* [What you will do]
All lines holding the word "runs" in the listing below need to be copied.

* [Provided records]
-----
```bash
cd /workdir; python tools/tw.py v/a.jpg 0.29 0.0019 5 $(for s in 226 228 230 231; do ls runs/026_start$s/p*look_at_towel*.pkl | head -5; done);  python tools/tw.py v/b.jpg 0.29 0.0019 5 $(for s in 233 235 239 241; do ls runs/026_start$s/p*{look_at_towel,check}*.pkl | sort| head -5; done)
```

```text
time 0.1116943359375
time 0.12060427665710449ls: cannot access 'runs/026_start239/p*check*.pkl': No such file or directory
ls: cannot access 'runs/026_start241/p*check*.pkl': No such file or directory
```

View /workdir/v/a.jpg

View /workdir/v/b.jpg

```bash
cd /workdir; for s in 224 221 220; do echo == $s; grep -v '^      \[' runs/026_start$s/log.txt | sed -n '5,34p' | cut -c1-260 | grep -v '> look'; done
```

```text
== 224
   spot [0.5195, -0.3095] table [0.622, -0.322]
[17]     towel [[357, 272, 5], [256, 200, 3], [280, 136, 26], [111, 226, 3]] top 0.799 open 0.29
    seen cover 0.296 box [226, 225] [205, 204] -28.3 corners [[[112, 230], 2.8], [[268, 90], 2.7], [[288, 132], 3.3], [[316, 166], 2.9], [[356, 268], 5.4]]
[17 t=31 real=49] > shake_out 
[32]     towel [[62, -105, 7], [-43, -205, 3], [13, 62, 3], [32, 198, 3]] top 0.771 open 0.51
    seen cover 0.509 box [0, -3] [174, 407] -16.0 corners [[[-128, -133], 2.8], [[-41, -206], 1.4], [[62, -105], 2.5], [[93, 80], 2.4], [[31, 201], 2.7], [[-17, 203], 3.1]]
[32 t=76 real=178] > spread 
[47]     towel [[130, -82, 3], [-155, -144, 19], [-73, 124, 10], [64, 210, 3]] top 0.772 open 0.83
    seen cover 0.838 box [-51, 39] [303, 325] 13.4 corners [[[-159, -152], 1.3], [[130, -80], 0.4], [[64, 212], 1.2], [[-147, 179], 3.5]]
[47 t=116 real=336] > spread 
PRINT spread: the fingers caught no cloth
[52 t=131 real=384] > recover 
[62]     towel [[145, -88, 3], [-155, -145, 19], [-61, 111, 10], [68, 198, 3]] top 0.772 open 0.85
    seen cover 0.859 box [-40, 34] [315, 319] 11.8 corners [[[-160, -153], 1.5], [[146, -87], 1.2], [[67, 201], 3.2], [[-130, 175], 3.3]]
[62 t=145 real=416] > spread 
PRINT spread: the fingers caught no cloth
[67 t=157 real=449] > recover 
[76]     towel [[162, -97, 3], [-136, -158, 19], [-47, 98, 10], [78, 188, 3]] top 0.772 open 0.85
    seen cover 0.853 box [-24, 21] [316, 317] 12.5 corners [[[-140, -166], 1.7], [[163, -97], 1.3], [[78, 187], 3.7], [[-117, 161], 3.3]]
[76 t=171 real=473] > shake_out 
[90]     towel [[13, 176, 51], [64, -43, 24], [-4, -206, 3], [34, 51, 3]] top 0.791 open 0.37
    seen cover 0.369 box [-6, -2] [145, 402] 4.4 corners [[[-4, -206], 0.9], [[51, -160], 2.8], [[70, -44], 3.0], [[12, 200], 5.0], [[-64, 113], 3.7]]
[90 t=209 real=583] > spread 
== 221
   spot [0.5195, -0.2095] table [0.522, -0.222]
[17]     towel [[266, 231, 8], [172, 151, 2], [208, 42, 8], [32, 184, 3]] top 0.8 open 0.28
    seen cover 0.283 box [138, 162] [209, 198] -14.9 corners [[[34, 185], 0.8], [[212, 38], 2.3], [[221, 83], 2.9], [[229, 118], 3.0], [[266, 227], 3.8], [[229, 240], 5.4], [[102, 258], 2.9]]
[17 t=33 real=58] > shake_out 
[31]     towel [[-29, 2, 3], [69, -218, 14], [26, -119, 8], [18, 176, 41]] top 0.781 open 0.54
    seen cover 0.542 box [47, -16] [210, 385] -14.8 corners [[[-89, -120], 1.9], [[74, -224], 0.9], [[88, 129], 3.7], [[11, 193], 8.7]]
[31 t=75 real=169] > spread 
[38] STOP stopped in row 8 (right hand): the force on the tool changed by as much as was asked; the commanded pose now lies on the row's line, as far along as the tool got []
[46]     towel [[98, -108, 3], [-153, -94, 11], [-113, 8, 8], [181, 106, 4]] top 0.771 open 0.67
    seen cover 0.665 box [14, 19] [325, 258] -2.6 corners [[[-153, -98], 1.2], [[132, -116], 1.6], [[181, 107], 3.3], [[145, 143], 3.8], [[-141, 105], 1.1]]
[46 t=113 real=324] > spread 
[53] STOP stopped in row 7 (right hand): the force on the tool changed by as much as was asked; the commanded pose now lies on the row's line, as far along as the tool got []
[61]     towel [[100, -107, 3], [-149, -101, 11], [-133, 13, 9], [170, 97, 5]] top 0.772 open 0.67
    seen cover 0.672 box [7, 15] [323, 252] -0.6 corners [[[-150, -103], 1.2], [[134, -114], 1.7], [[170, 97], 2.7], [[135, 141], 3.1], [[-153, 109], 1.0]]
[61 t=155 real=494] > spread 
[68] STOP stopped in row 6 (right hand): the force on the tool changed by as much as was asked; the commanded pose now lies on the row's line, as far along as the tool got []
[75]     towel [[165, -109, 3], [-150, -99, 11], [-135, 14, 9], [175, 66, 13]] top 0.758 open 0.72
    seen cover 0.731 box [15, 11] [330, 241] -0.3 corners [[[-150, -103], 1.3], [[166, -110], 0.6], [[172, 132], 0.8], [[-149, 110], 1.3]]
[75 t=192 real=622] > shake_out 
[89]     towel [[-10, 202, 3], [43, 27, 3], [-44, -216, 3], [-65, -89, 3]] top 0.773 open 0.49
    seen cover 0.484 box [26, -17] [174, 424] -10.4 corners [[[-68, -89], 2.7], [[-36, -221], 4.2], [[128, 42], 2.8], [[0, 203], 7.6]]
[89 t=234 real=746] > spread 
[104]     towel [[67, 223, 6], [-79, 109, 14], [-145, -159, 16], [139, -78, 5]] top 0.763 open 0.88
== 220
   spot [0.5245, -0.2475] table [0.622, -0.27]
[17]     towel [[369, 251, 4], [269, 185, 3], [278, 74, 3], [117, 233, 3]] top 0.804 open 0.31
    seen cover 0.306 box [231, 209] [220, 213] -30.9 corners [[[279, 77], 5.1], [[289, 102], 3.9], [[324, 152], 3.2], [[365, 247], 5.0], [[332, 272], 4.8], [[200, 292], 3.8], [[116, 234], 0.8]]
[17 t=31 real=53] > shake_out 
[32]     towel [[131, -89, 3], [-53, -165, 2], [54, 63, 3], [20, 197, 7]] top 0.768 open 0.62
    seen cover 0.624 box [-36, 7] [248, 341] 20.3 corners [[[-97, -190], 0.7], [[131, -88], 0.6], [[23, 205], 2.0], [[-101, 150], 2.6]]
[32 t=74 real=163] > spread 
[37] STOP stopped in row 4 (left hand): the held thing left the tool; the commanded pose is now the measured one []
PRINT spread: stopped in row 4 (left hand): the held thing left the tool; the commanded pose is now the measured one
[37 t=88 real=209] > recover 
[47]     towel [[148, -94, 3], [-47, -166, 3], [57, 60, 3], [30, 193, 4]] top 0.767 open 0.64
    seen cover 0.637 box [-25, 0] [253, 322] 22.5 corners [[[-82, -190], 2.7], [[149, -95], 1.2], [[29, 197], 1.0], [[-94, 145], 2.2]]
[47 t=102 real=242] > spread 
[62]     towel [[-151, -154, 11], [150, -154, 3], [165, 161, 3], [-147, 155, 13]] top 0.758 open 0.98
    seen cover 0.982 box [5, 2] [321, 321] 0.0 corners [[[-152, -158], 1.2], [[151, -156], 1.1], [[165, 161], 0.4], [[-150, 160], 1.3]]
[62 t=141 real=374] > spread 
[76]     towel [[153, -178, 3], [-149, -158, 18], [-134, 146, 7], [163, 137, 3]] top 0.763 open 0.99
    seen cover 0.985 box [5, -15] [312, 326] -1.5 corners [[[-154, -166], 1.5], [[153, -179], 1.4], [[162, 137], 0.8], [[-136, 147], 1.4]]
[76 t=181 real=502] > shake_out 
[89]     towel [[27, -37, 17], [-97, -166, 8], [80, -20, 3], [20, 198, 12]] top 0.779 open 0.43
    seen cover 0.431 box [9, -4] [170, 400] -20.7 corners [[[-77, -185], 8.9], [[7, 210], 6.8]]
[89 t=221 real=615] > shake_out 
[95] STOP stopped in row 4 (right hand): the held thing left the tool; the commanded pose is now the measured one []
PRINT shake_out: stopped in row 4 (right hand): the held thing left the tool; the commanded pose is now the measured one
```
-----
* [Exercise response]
cd /workdir; python tools/tw.py v/a.jpg 0.29 0.0019 5 $(for s in 226 228 230 231; do ls runs/026_start$s/p*look_at_towel*.pkl | head -5; done);  python tools/tw.py v/b.jpg 0.29 0.0019 5 $(for s in 233 235 239 241; do ls runs/026_start$s/p*{look_at_towel,check}*.pkl | sort| head -5; done)
time 0.12060427665710449ls: cannot access 'runs/026_start239/p*check*.pkl': No such file or directory
ls: cannot access 'runs/026_start241/p*check*.pkl': No such file or directory
cd /workdir; for s in 224 221 220; do echo == $s; grep -v '^      \[' runs/026_start$s/log.txt | sed -n '5,34p' | cut -c1-260 | grep -v '> look'; done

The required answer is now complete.